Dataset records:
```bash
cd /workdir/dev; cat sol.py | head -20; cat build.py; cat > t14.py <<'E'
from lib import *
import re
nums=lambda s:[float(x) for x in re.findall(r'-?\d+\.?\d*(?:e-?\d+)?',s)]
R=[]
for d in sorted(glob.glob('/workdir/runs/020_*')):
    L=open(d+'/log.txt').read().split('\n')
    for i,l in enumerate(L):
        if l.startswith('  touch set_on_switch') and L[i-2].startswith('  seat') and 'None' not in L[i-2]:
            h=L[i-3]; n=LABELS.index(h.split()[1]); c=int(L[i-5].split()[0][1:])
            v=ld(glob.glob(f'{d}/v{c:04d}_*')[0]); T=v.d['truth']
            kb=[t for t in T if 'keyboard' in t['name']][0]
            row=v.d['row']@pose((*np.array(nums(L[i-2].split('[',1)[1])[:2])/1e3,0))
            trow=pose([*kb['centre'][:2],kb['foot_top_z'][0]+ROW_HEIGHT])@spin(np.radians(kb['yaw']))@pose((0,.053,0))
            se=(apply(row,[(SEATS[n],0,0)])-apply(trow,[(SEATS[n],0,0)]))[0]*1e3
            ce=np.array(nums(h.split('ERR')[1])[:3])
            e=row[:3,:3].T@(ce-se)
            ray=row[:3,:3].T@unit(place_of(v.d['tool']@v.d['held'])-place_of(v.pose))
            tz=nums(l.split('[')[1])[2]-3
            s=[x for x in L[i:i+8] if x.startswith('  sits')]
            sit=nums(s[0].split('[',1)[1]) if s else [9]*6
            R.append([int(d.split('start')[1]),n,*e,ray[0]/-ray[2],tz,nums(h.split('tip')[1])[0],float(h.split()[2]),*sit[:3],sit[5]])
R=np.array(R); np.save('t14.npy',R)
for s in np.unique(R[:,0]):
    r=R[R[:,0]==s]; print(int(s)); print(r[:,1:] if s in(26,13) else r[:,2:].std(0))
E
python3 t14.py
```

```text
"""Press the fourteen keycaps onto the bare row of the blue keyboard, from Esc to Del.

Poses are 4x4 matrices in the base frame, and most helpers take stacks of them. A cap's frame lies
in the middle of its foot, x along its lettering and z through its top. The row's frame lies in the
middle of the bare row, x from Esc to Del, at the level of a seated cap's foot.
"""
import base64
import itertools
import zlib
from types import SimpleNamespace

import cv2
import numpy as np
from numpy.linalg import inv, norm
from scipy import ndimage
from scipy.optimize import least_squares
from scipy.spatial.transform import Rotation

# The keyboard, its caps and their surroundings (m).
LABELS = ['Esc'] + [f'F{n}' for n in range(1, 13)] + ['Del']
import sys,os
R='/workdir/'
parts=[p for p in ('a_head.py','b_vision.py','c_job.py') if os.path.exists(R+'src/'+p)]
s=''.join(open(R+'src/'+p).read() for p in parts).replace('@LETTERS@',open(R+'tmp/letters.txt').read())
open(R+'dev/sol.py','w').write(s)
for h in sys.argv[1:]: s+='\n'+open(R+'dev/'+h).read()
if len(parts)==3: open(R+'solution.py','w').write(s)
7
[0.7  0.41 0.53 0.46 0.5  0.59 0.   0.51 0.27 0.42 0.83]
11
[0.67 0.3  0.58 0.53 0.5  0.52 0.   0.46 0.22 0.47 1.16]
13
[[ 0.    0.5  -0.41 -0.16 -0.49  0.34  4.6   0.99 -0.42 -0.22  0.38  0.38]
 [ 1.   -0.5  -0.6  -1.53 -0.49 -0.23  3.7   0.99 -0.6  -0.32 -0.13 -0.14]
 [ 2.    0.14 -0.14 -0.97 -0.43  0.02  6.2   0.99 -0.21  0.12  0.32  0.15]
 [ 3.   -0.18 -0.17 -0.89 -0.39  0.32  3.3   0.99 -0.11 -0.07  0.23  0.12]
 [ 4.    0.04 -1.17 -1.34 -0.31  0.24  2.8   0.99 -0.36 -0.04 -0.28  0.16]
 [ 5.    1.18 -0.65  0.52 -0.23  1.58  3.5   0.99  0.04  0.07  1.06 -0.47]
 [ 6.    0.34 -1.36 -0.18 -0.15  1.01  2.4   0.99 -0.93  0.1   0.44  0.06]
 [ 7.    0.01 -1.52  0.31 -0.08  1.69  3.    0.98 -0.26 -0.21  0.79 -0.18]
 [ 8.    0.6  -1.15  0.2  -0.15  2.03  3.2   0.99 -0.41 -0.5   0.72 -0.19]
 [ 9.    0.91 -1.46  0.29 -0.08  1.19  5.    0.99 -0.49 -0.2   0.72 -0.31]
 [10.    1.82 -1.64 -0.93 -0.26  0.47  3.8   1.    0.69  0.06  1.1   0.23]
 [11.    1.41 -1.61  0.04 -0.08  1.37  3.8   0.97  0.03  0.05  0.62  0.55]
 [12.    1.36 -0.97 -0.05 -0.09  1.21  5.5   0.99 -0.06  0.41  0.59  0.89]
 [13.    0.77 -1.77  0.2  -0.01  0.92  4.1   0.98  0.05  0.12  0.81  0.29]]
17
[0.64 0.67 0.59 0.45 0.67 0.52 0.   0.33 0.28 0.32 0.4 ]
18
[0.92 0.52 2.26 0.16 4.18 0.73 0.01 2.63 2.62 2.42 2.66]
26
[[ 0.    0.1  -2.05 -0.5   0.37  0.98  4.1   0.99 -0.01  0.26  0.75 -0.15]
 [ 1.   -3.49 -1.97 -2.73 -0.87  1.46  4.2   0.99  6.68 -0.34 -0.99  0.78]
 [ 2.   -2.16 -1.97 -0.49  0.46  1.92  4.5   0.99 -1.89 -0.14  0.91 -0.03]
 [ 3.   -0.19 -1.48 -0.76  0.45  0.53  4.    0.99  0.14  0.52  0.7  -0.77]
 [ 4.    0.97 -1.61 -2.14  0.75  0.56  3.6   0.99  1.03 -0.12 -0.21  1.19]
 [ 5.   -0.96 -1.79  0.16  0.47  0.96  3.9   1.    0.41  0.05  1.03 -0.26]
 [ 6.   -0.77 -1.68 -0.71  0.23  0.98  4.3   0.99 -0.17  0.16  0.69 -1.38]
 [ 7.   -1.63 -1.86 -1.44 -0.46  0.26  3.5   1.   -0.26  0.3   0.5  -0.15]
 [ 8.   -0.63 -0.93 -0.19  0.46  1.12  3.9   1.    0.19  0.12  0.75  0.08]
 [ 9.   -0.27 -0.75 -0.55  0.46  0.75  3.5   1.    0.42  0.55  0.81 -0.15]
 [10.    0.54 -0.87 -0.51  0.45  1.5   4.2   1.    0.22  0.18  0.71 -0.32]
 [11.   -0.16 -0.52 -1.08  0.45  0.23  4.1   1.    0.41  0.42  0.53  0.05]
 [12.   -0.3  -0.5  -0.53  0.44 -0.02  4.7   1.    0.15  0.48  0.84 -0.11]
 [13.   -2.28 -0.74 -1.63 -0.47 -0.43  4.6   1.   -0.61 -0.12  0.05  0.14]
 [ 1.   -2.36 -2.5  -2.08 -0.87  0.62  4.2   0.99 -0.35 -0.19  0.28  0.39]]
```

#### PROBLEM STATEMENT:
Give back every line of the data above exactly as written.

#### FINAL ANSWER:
```bash
cd /workdir/dev; cat sol.py | head -20; cat build.py; cat > t14.py <<'E'
from lib import *
import re
nums=lambda s:[float(x) for x in re.findall(r'-?\d+\.?\d*(?:e-?\d+)?',s)]
R=[]
for d in sorted(glob.glob('/workdir/runs/020_*')):
    L=open(d+'/log.txt').read().split('\n')
    for i,l in enumerate(L):
        if l.startswith('  touch set_on_switch') and L[i-2].startswith('  seat') and 'None' not in L[i-2]:
            h=L[i-3]; n=LABELS.index(h.split()[1]); c=int(L[i-5].split()[0][1:])
            v=ld(glob.glob(f'{d}/v{c:04d}_*')[0]); T=v.d['truth']
            kb=[t for t in T if 'keyboard' in t['name']][0]
            row=v.d['row']@pose((*np.array(nums(L[i-2].split('[',1)[1])[:2])/1e3,0))
            trow=pose([*kb['centre'][:2],kb['foot_top_z'][0]+ROW_HEIGHT])@spin(np.radians(kb['yaw']))@pose((0,.053,0))
            se=(apply(row,[(SEATS[n],0,0)])-apply(trow,[(SEATS[n],0,0)]))[0]*1e3
            ce=np.array(nums(h.split('ERR')[1])[:3])
            e=row[:3,:3].T@(ce-se)
            ray=row[:3,:3].T@unit(place_of(v.d['tool']@v.d['held'])-place_of(v.pose))
            tz=nums(l.split('[')[1])[2]-3
            s=[x for x in L[i:i+8] if x.startswith('  sits')]
            sit=nums(s[0].split('[',1)[1]) if s else [9]*6
            R.append([int(d.split('start')[1]),n,*e,ray[0]/-ray[2],tz,nums(h.split('tip')[1])[0],float(h.split()[2]),*sit[:3],sit[5]])
R=np.array(R); np.save('t14.npy',R)
for s in np.unique(R[:,0]):
    r=R[R[:,0]==s]; print(int(s)); print(r[:,1:] if s in(26,13) else r[:,2:].std(0))
E
python3 t14.py
```

```text
"""Press the fourteen keycaps onto the bare row of the blue keyboard, from Esc to Del.

Poses are 4x4 matrices in the base frame, and most helpers take stacks of them. A cap's frame lies
in the middle of its foot, x along its lettering and z through its top. The row's frame lies in the
middle of the bare row, x from Esc to Del, at the level of a seated cap's foot.
"""
import base64
import itertools
import zlib
from types import SimpleNamespace

import cv2
import numpy as np
from numpy.linalg import inv, norm
from scipy import ndimage
from scipy.optimize import least_squares
from scipy.spatial.transform import Rotation

# The keyboard, its caps and their surroundings (m).
LABELS = ['Esc'] + [f'F{n}' for n in range(1, 13)] + ['Del']
import sys,os
R='/workdir/'
parts=[p for p in ('a_head.py','b_vision.py','c_job.py') if os.path.exists(R+'src/'+p)]
s=''.join(open(R+'src/'+p).read() for p in parts).replace('@LETTERS@',open(R+'tmp/letters.txt').read())
open(R+'dev/sol.py','w').write(s)
for h in sys.argv[1:]: s+='\n'+open(R+'dev/'+h).read()
if len(parts)==3: open(R+'solution.py','w').write(s)
7
[0.7  0.41 0.53 0.46 0.5  0.59 0.   0.51 0.27 0.42 0.83]
11
[0.67 0.3  0.58 0.53 0.5  0.52 0.   0.46 0.22 0.47 1.16]
13
[[ 0.    0.5  -0.41 -0.16 -0.49  0.34  4.6   0.99 -0.42 -0.22  0.38  0.38]
 [ 1.   -0.5  -0.6  -1.53 -0.49 -0.23  3.7   0.99 -0.6  -0.32 -0.13 -0.14]
 [ 2.    0.14 -0.14 -0.97 -0.43  0.02  6.2   0.99 -0.21  0.12  0.32  0.15]
 [ 3.   -0.18 -0.17 -0.89 -0.39  0.32  3.3   0.99 -0.11 -0.07  0.23  0.12]
 [ 4.    0.04 -1.17 -1.34 -0.31  0.24  2.8   0.99 -0.36 -0.04 -0.28  0.16]
 [ 5.    1.18 -0.65  0.52 -0.23  1.58  3.5   0.99  0.04  0.07  1.06 -0.47]
 [ 6.    0.34 -1.36 -0.18 -0.15  1.01  2.4   0.99 -0.93  0.1   0.44  0.06]
 [ 7.    0.01 -1.52  0.31 -0.08  1.69  3.    0.98 -0.26 -0.21  0.79 -0.18]
 [ 8.    0.6  -1.15  0.2  -0.15  2.03  3.2   0.99 -0.41 -0.5   0.72 -0.19]
 [ 9.    0.91 -1.46  0.29 -0.08  1.19  5.    0.99 -0.49 -0.2   0.72 -0.31]
 [10.    1.82 -1.64 -0.93 -0.26  0.47  3.8   1.    0.69  0.06  1.1   0.23]
 [11.    1.41 -1.61  0.04 -0.08  1.37  3.8   0.97  0.03  0.05  0.62  0.55]
 [12.    1.36 -0.97 -0.05 -0.09  1.21  5.5   0.99 -0.06  0.41  0.59  0.89]
 [13.    0.77 -1.77  0.2  -0.01  0.92  4.1   0.98  0.05  0.12  0.81  0.29]]
17
[0.64 0.67 0.59 0.45 0.67 0.52 0.   0.33 0.28 0.32 0.4 ]
18
[0.92 0.52 2.26 0.16 4.18 0.73 0.01 2.63 2.62 2.42 2.66]
26
[[ 0.    0.1  -2.05 -0.5   0.37  0.98  4.1   0.99 -0.01  0.26  0.75 -0.15]
 [ 1.   -3.49 -1.97 -2.73 -0.87  1.46  4.2   0.99  6.68 -0.34 -0.99  0.78]
 [ 2.   -2.16 -1.97 -0.49  0.46  1.92  4.5   0.99 -1.89 -0.14  0.91 -0.03]
 [ 3.   -0.19 -1.48 -0.76  0.45  0.53  4.    0.99  0.14  0.52  0.7  -0.77]
 [ 4.    0.97 -1.61 -2.14  0.75  0.56  3.6   0.99  1.03 -0.12 -0.21  1.19]
 [ 5.   -0.96 -1.79  0.16  0.47  0.96  3.9   1.    0.41  0.05  1.03 -0.26]
 [ 6.   -0.77 -1.68 -0.71  0.23  0.98  4.3   0.99 -0.17  0.16  0.69 -1.38]
 [ 7.   -1.63 -1.86 -1.44 -0.46  0.26  3.5   1.   -0.26  0.3   0.5  -0.15]
 [ 8.   -0.63 -0.93 -0.19  0.46  1.12  3.9   1.    0.19  0.12  0.75  0.08]
 [ 9.   -0.27 -0.75 -0.55  0.46  0.75  3.5   1.    0.42  0.55  0.81 -0.15]
 [10.    0.54 -0.87 -0.51  0.45  1.5   4.2   1.    0.22  0.18  0.71 -0.32]
 [11.   -0.16 -0.52 -1.08  0.45  0.23  4.1   1.    0.41  0.42  0.53  0.05]
 [12.   -0.3  -0.5  -0.53  0.44 -0.02  4.7   1.    0.15  0.48  0.84 -0.11]
 [13.   -2.28 -0.74 -1.63 -0.47 -0.43  4.6   1.   -0.61 -0.12  0.05  0.14]
 [ 1.   -2.36 -2.5  -2.08 -0.87  0.62  4.2   0.99 -0.35 -0.19  0.28  0.39]]
```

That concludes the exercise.